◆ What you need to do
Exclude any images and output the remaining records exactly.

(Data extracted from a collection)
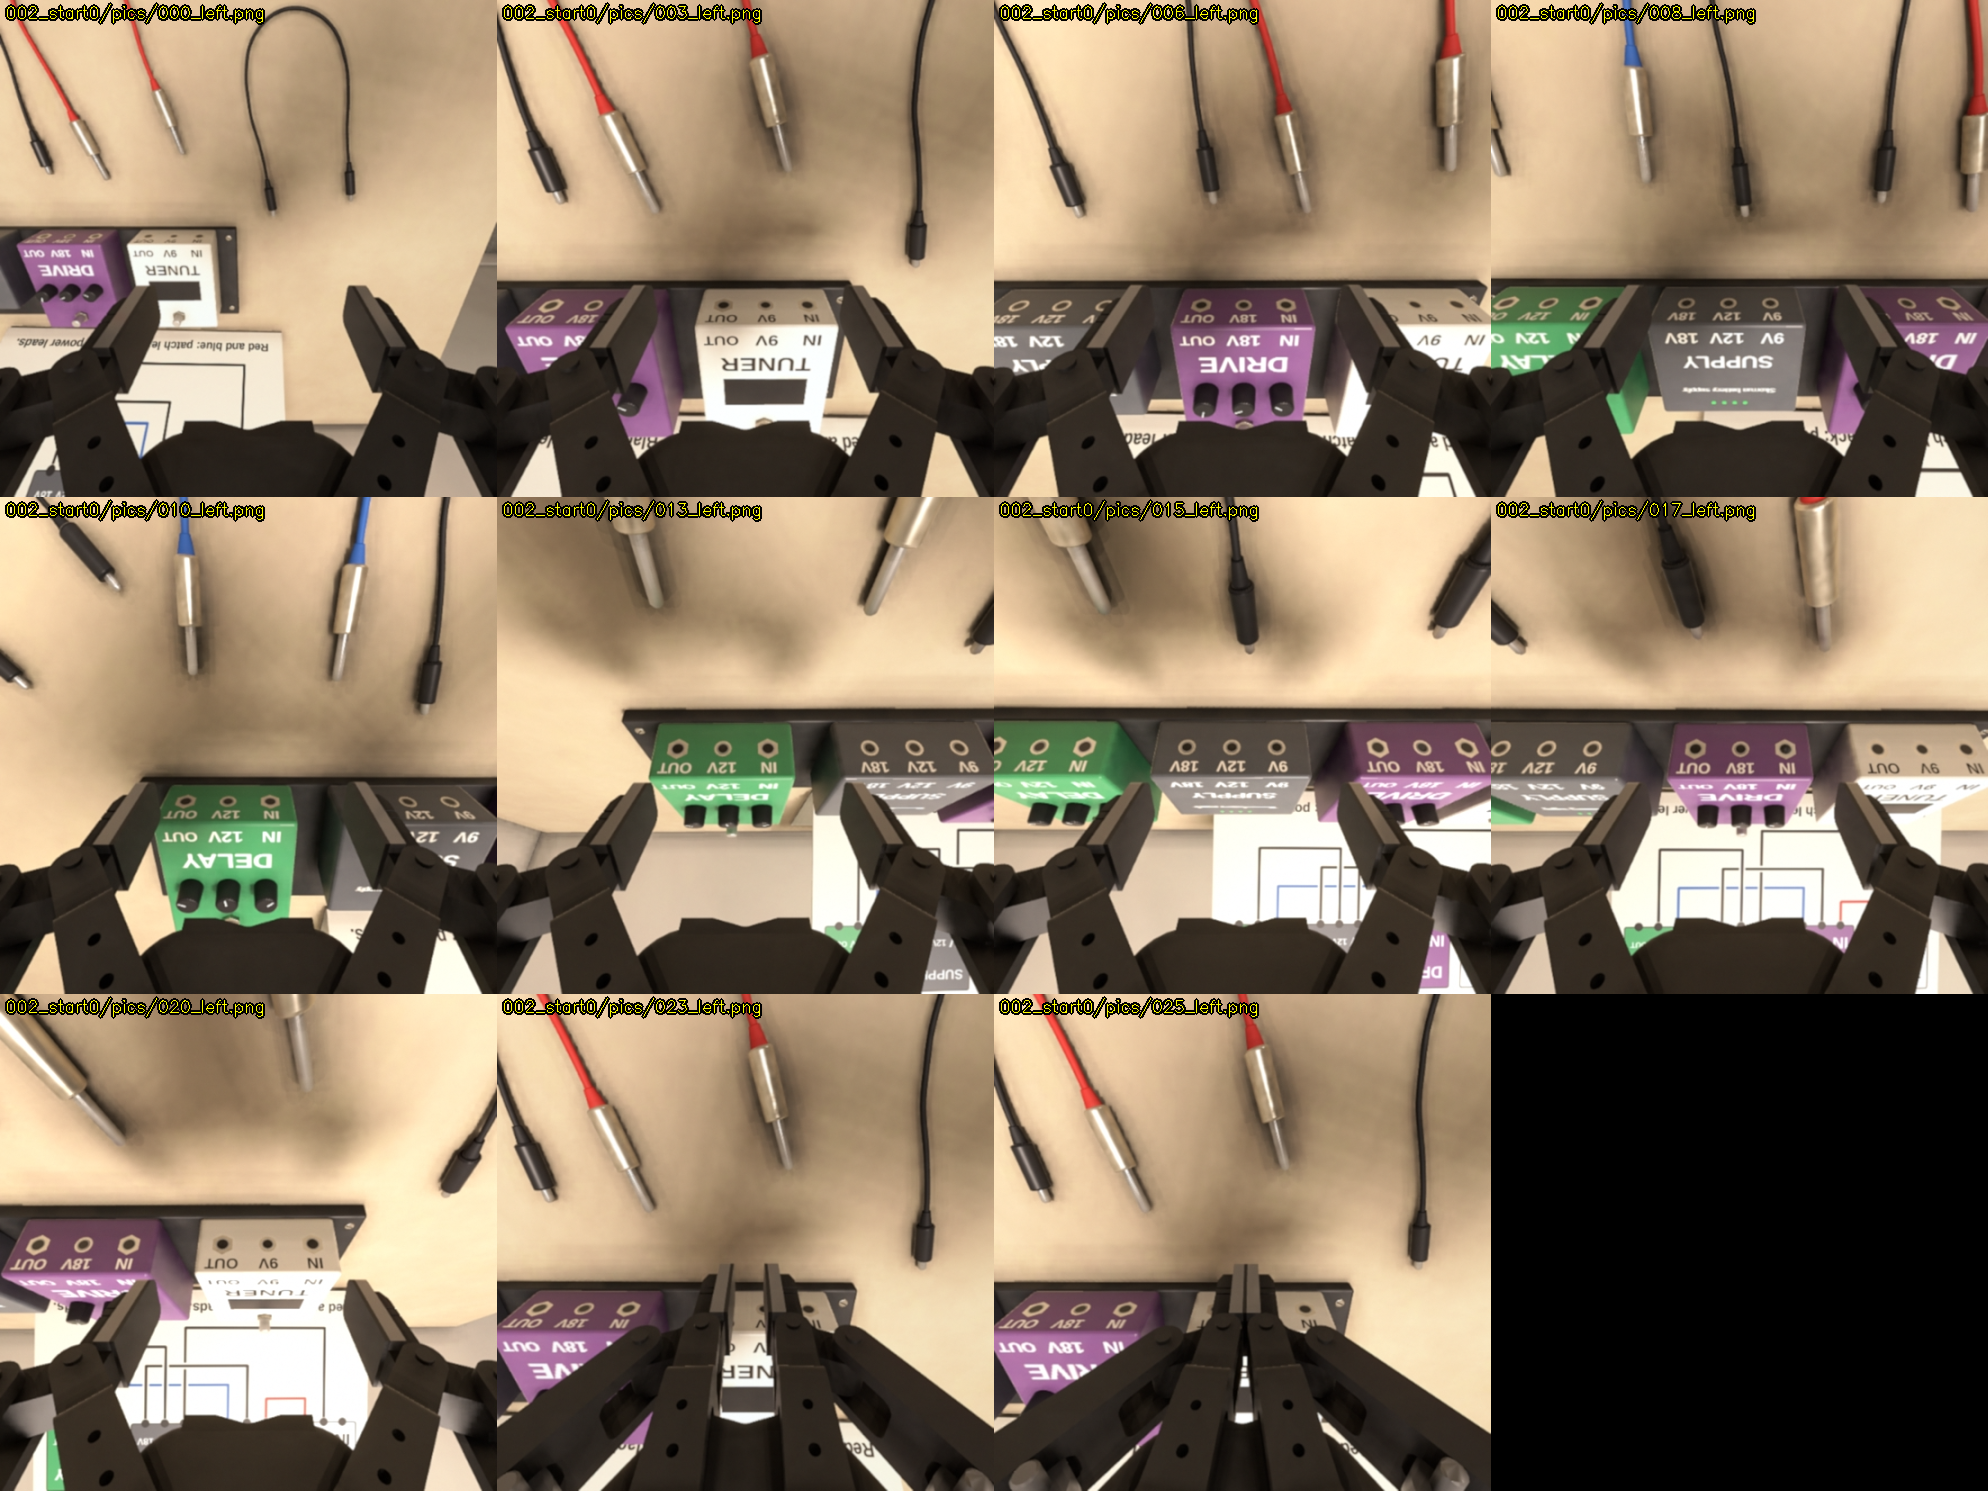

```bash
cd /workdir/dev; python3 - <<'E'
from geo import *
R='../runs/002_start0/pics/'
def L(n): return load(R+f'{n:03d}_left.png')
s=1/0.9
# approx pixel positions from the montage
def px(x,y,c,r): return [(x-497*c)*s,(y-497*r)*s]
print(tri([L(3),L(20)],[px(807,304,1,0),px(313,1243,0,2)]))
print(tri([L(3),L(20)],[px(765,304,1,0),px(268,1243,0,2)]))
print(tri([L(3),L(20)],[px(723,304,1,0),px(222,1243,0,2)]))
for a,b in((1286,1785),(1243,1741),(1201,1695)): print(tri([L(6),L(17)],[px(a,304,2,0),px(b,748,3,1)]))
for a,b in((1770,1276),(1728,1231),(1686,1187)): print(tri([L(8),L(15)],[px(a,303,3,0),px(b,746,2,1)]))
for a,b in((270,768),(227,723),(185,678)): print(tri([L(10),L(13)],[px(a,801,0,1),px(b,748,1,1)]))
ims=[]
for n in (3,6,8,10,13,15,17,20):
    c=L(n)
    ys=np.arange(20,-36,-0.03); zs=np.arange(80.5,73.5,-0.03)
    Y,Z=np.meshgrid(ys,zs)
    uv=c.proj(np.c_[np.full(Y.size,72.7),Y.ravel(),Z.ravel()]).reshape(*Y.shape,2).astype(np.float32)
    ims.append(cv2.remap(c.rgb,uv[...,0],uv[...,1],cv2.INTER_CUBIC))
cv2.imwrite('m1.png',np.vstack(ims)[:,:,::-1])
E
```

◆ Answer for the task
```bash
cd /workdir/dev; python3 - <<'E'
from geo import *
R='../runs/002_start0/pics/'
def L(n): return load(R+f'{n:03d}_left.png')
s=1/0.9
# approx pixel positions from the montage
def px(x,y,c,r): return [(x-497*c)*s,(y-497*r)*s]
print(tri([L(3),L(20)],[px(807,304,1,0),px(313,1243,0,2)]))
print(tri([L(3),L(20)],[px(765,304,1,0),px(268,1243,0,2)]))
print(tri([L(3),L(20)],[px(723,304,1,0),px(222,1243,0,2)]))
for a,b in((1286,1785),(1243,1741),(1201,1695)): print(tri([L(6),L(17)],[px(a,304,2,0),px(b,748,3,1)]))
for a,b in((1770,1276),(1728,1231),(1686,1187)): print(tri([L(8),L(15)],[px(a,303,3,0),px(b,746,2,1)]))
for a,b in((270,768),(227,723),(185,678)): print(tri([L(10),L(13)],[px(a,801,0,1),px(b,748,1,1)]))
ims=[]
for n in (3,6,8,10,13,15,17,20):
    c=L(n)
    ys=np.arange(20,-36,-0.03); zs=np.arange(80.5,73.5,-0.03)
    Y,Z=np.meshgrid(ys,zs)
    uv=c.proj(np.c_[np.full(Y.size,72.7),Y.ravel(),Z.ravel()]).reshape(*Y.shape,2).astype(np.float32)
    ims.append(cv2.remap(c.rgb,uv[...,0],uv[...,1],cv2.INTER_CUBIC))
cv2.imwrite('m1.png',np.vstack(ims)[:,:,::-1])
E
```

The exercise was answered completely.